ATMC awarded $25,000 in grant funds to 17 educators and community organizations serving Brunswick County students and residents and honored them with a reception on Nov. 12 at ATMC’s corporate headquarters in Shallotte.
Representatives from each school talked about the programs for which the grant funds are earmarked and how these grants will positively impact area students. Checks were disbursed for Smart Connections, the educational component of the cooperative’s grant program.
Those receiving funding were:
Bolivia Elementary School (Amy Frink): Project Discovery—a project to create a science room to be used by all students, including the special education population.
Jessie Mae Monroe Elementary School (Emma-Lou Edwards): Watch, Read, Learn—an interactive literacy program that pairs classic fiction video storybooks with related nonfiction eBooks, improving vocabulary and comprehension skills.
Supply Elementary School (Heather Woody): World Travelers—a program to take the students on virtual field trips around the globe and encourage international networking with other students via Web cams and e-mail.
Cedar Grove Middle School (Martin Callendar): Acquiring Music to Start Our Band Program—a project to build a library of sheet music for a new band program.
Cedar Grove Middle School (Toby Kasell): Physical Education/Athletic Storage—to purchase units of storage for physical education and athletic equipment.
Cedar Grove Middle School (Shelly Cheers): Print and Provide—to purchase a color printer for use by office and staff members to facilitate various types of communication.
Cedar Grove Middle School (Angela Kathryn Stephens): World Music Drumming Project—a program to bring world music into the school, teach African and Latin American culture and build communications skills.
Cedar Grove Middle School (Dale Shaw): Readers in the Real World—to build a library of young adolescent novels with which middle school students can identify.
Leland Middle School (Meggen Calderwood): Assessment Kit for Reading Levels for Instruction/Classroom Library—a program to enable teachers to assess capabilities and reading levels of each student and provide books for students as well.
Shallotte Middle School (Deputy John Rogers with Lance Corporal Lillian Cosentino): Keeping Every Youth Successful (KEYS)—a drug and violence reduction program that strives to instill the core values of Discipline, Knowledge and Pride adopted by the military.
Waccamaw Elementary School (Barbara Evans): Caught Being Good—a program to reward students who exhibit good behavior and are positive role models for their peers.
South Brunswick High School (Jennifer Biser): Engaging Students With Dry Erase—to equip additional classrooms with dry-erase boards and markers to assist students with social studies projects.
West Brunswick High School (Patricia Christy): Calculator Loan Program—to expand the library of graphing calculators that are loaned to students overnight for use at home.
West Brunswick High School (Ashley Speckman and students Julianne Donoghue, Jessica Gruber and Taylor Madison): The Giving Tree—to place trees around the community that will hold bookmarks labeled with names of children in need of books at Supply Elementary School.
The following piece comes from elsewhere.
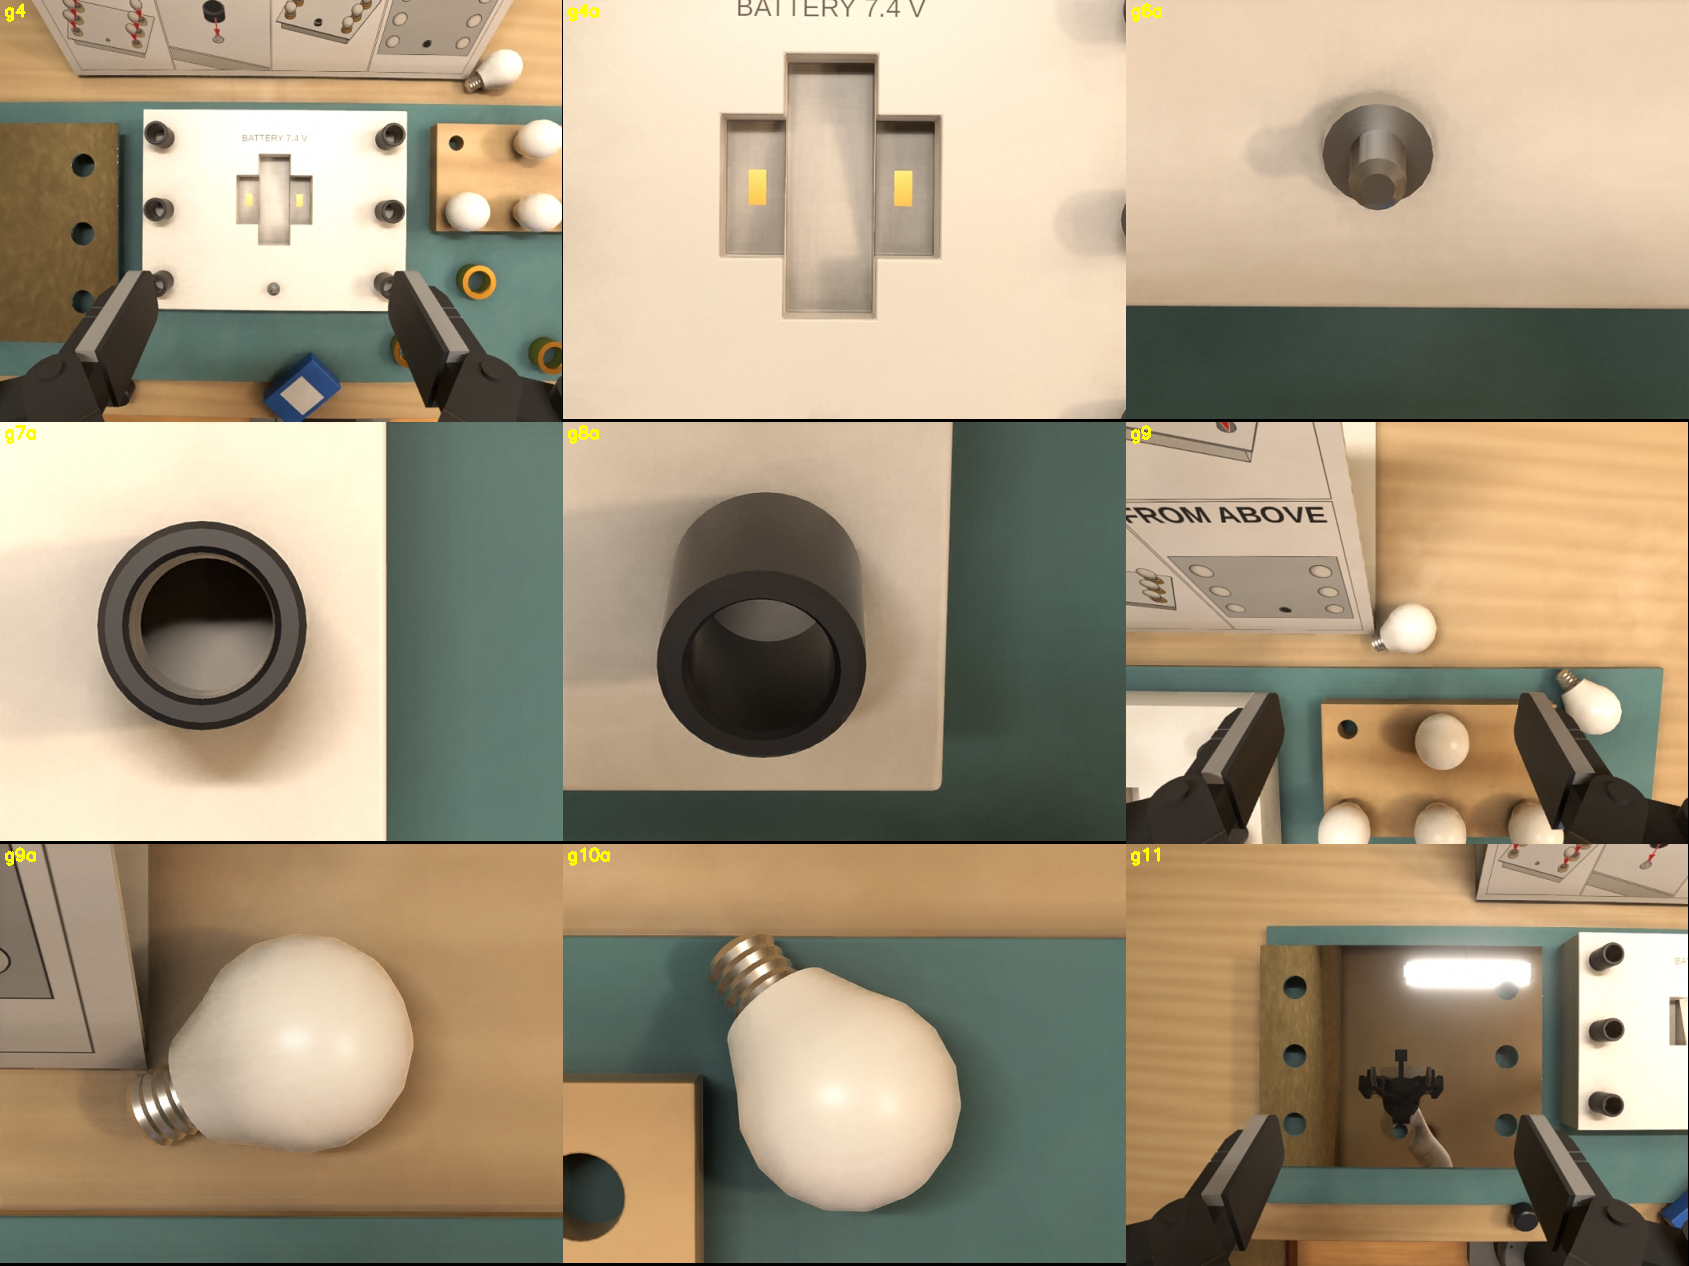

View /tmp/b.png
West Brunswick High School (Robert Watkins): The Pressure is On—to provide for a nitrogen tire inflation system for the automotive program that will result in better fuel economy and increased safety.
Friends of the Library (Sheila Umbricht): Operation Homework Help—to expand library of math, science, history, geography, social science and biography collection to help students in grades 4-12 with their homework and special projects.
Ocean Isle Museum Foundation/Ingram Planetarium (Scott Kucera and Mark Jankowski): Space Science in the Hands of Students—a program allowing students creative use of computer software to present science projects in the classroom or at the 40-foot dome in the planetarium.
Allen Russ, ATMC CEO/general manager, commended the recipients on their efforts to provide quality education in Brunswick County.
“What you do has a lasting impact on everyone whose lives you touch. I can still remember teachers from my grade school years and the many positive ways they influenced me throughout my life. You are making a difference, and ATMC salutes you for your creativity, your perseverance and your dedication to our children and this community,” Russ said.
ATMC began awarding community and education grants in 2006. To date, close to 100 local community organizations and educators have received grants totaling $170,000.